Monday, May 02, 2005

CATHOLICS WITHERING IN EUROPE

The new pope will have his work cut out for him as he faces declining numbers in Europe:
[A]cross Europe, Catholicism is withering after decades of steady erosion from the forces of secularism, consumer culture, and the fallout from priest sex abuse scandals.

In some of Catholic Europe's largest dioceses in Germany, France, Italy, and Ireland, the percentage of Catholics who attend Mass regularly has slipped to as low as 20 percent, and in a few cities, like Paris, has reached as low as the single digits, according to figures compiled by the church.

The new pope, Benedict XVI, who hails from Germany, has said that the erosion of the church in Europe is one of the greatest challenges facing his papacy. He has called on Catholics to resist ''a dictatorship of relativism" in the modern, secular West that he believes has damaged the Christian foundation of Europe.

In his just-published book, ''Values in Times of Upheaval," the pope, who was then still known as Cardinal Joseph Ratzinger, ruminated on the besieged soul of Christian Europe. ''In order to survive, Europe needs a critical acceptance of its Christian culture. Europe seems, in the very moment of its greatest success, to have become empty from the inside. Crippled, as it were," he writes.

My opinion on this is very mixed. As someone who is not a Catholic and who views it as a false way to Christ, I certainly do not support a flourishing Catholic Church. At the same time, for cultural reasons I would much rather see a Catholic Europe than a relativistic atheistic Europe. My opinion is that Europe must sink further into decadence before it will be interested in being redeemed again. That's a process likely to take a few more hundred years. Right now the doors of opportunity seem to be in the second and third worlds rather than in the first.

2 comments:

Chuck Anziulewicz said...

Dear Alan:

You describe yourself as "someone who is not a Catholic and who views it as a false way to Christ."

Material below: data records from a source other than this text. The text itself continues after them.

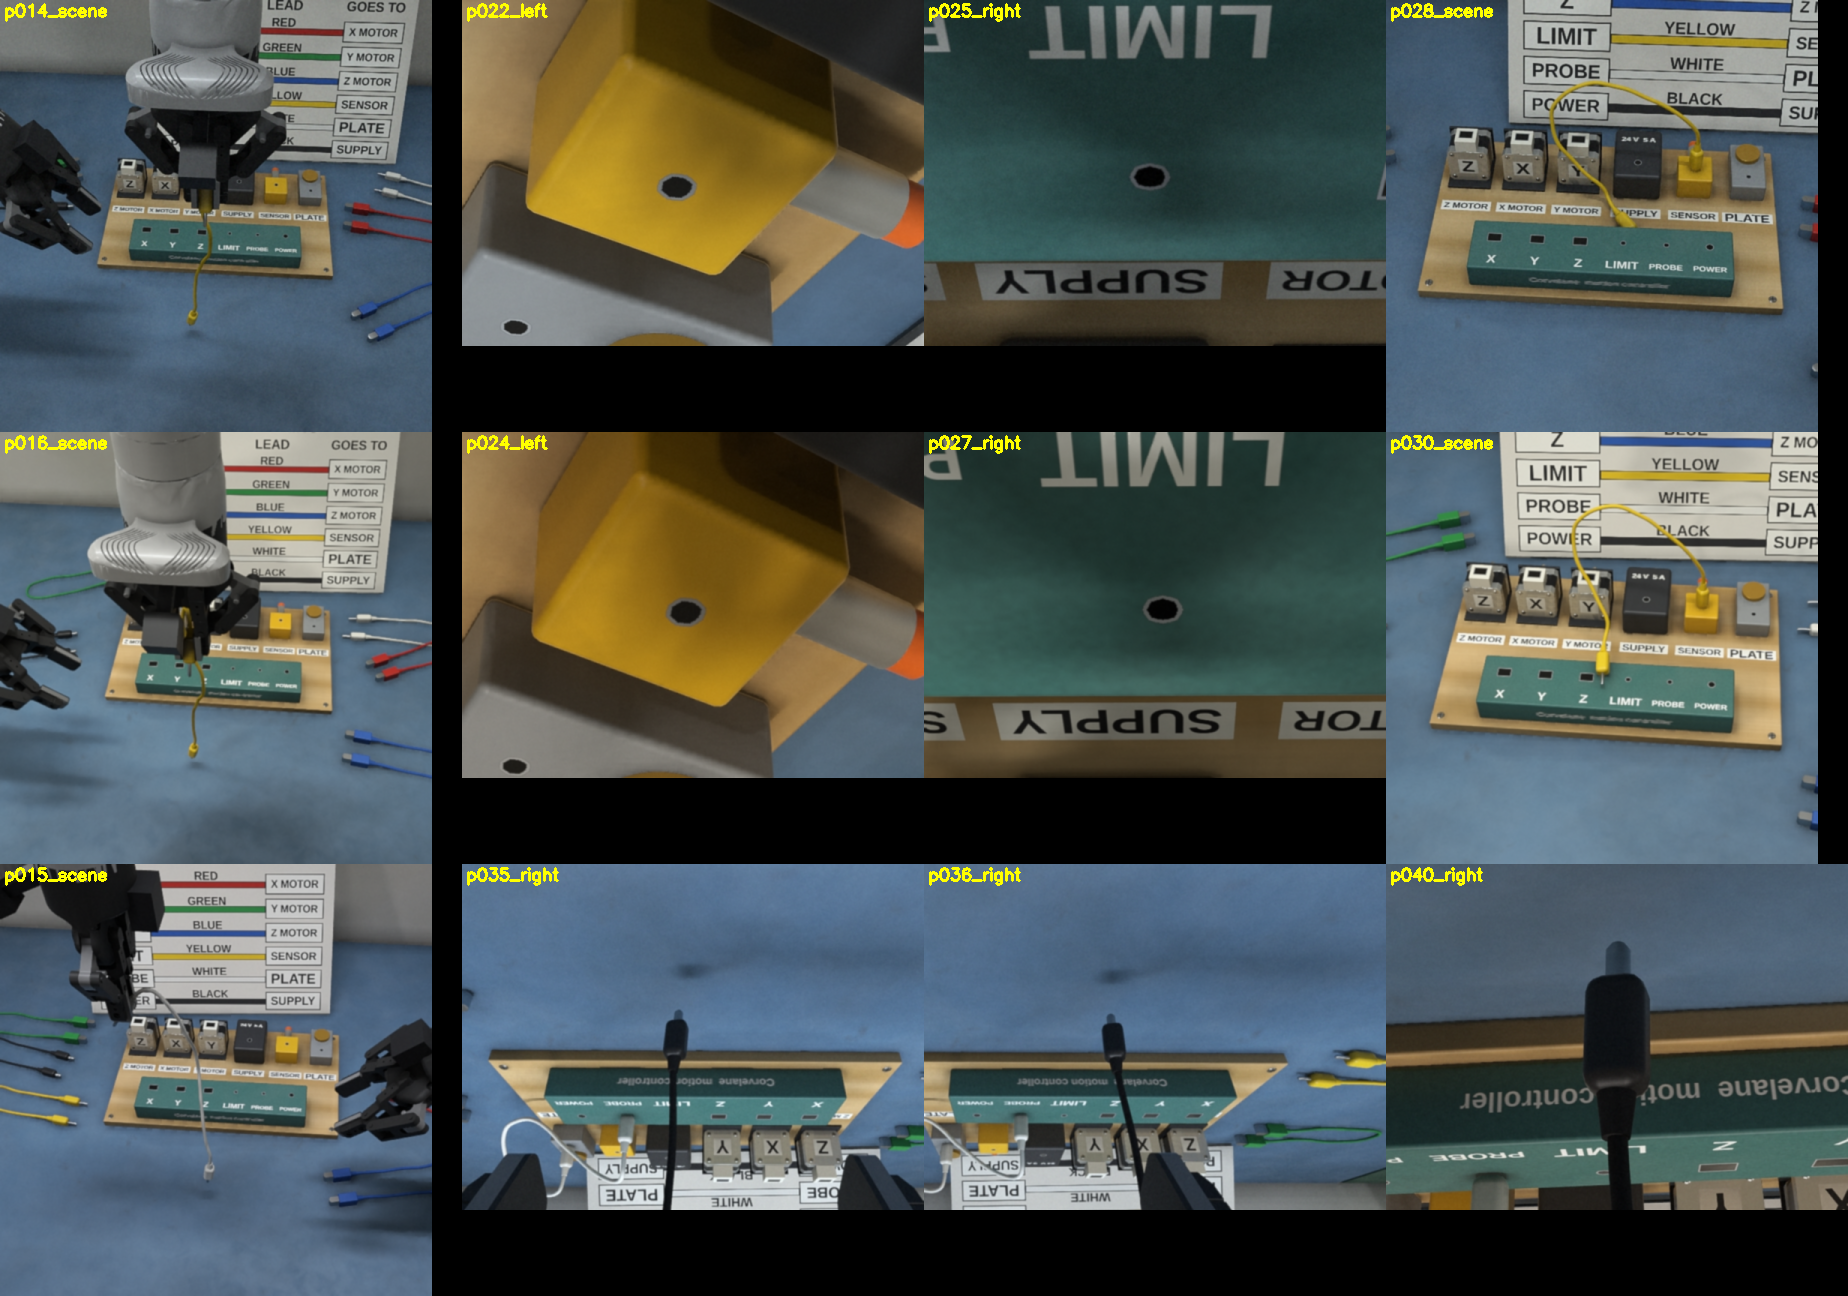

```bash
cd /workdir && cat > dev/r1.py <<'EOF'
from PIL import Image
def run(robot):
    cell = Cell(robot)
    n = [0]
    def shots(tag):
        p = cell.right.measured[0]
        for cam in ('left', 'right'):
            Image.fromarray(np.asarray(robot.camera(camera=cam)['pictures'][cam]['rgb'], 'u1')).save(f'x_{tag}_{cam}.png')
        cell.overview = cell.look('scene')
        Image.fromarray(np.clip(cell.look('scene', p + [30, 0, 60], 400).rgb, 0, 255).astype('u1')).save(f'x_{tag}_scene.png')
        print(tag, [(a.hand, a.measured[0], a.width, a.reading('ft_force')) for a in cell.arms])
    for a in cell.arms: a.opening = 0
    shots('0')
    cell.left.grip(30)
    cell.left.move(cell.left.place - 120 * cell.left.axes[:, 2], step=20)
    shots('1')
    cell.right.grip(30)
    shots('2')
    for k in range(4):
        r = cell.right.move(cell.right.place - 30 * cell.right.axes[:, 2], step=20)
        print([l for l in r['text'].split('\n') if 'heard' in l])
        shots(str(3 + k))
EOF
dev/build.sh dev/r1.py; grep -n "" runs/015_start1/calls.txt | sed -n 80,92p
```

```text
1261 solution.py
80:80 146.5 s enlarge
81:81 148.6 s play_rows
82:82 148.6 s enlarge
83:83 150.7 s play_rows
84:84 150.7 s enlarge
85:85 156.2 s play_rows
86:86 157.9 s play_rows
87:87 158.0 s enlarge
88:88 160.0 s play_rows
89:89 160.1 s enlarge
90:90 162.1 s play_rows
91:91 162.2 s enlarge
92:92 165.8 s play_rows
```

I have heard similar sentiments from others. Bob Jones III (of Bob Jones University) has written that Catholic theology leads to "spiritual ruin" (which I assume means Hell). At the website for the Fundamental Evangelistic Association (www.fundamentalbiblechurch.org), Roman Catholicism is called "the world's deadliest cult."

So I'm a bit confused when you lament the waning influence of Cathoicism in Europe. Do you believe Catholic theology is as false as, say, Muslim theology? Or is it simply less false by degrees? I find this sort of quibbling over how one worships God to make my grasp of the whole religion thing all the more difficult.

Alan said...

Chuck, I'd wondered what had happened to you. I figured you'd just given up hope for the likes of me.

Regarding Catholicism I have mixed feelings. I'm not a Catholic because I don't believe it. You don't believe it, yet are still a Catholic, or were recently, anyway. I believe there is only one Way, which is outlined in Scripture. I don't believe the Catholic Church matches up with what the Scripture teaches.

That said, I have a great deal of appreciation for the genuine faith of a number of Catholics I know and respect. As their theology is Christ-centric (generally) there is much I have in common with them when it comes to issues such as general morality. In other words, I agree with them where you differ with them and probabaly vice versa.

I appreciate the leavening influence and cultural significance of Catholicism. It is certainly a step closer to Christ than Islam, which rejects Him as Lord and Messiah. I would not, by the way, call Catholicism a 'cult' in the pejorative sense at all.

I think my differences with Catholicism are more than quibbles. Read your Bible and see what the New Testament Christians believed, how they worshipped and how they lived. That should be your only guide.